12 Por eso le daré una parte entre los grandes,
y él repartirá el botín junto con los poderosos.”
A través de su Pasión, Jesús nos hace revivir, Jesús nos da la vida. Pero sabemos que si caminamos en pos de Jesús, podemos también nosotros dar la vida. “Aquel que permanece en mí llevará mucho fruto” nos dice Jesús. Aquel que me sigue, en mi Pasión, llevara mucho fruto.
También es el deseo de cualquiera de nosotros: dar la vida, no quedarnos estériles, suscitar a Dios una posteridad.
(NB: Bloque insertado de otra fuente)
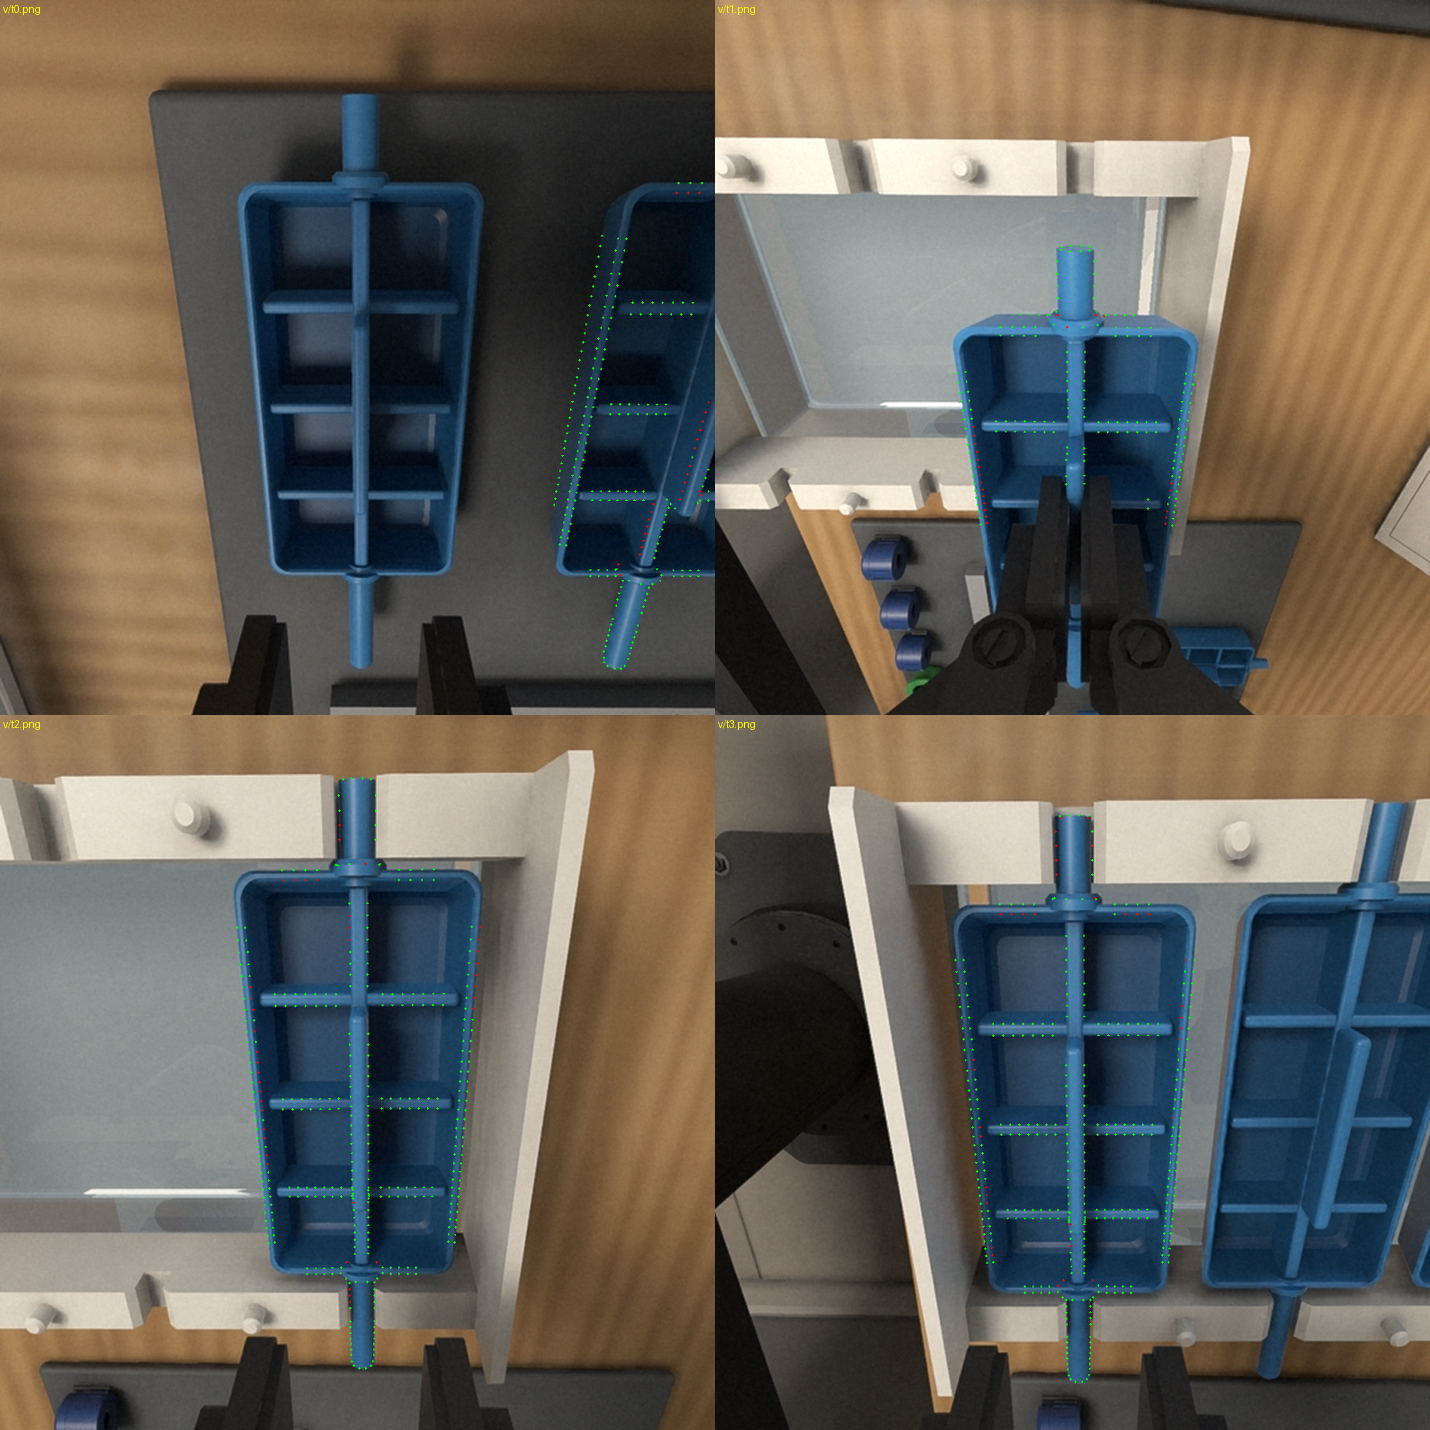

Somos como este grano de trigo, que si pudiera desear algo, desearía morir para no quedarse solo y llevar mucho fruto.
Todos tenemos esta extraordinaria vocación de ser fecundos espiritualmente. Los padres con sus hijos tienen que vivir también una fecundidad espiritual. Es decir permitir este crecimiento de la vida divina en sus hijos. Y cada uno con su entorno, en la Iglesia tiene esta misión: dar la vida, transmitir la vida que viene de Dios. Eso no se puede hacer, sino queremos entregar nuestra propia vida, sino aceptamos morir a nosotros mismos, sino acompañamos a Jesús hasta el final de su vía crucis.
Que María interceda por nosotros, para que este mismo Espíritu, por el cual Dios se ofreció al Padre, Dios nos lo regale abundantemente. Así no tendremos miedo de tomar el camino de la cruz, de entregar nuestra existencia hasta el final. Entonces conoceremos la alegría de la resurrección.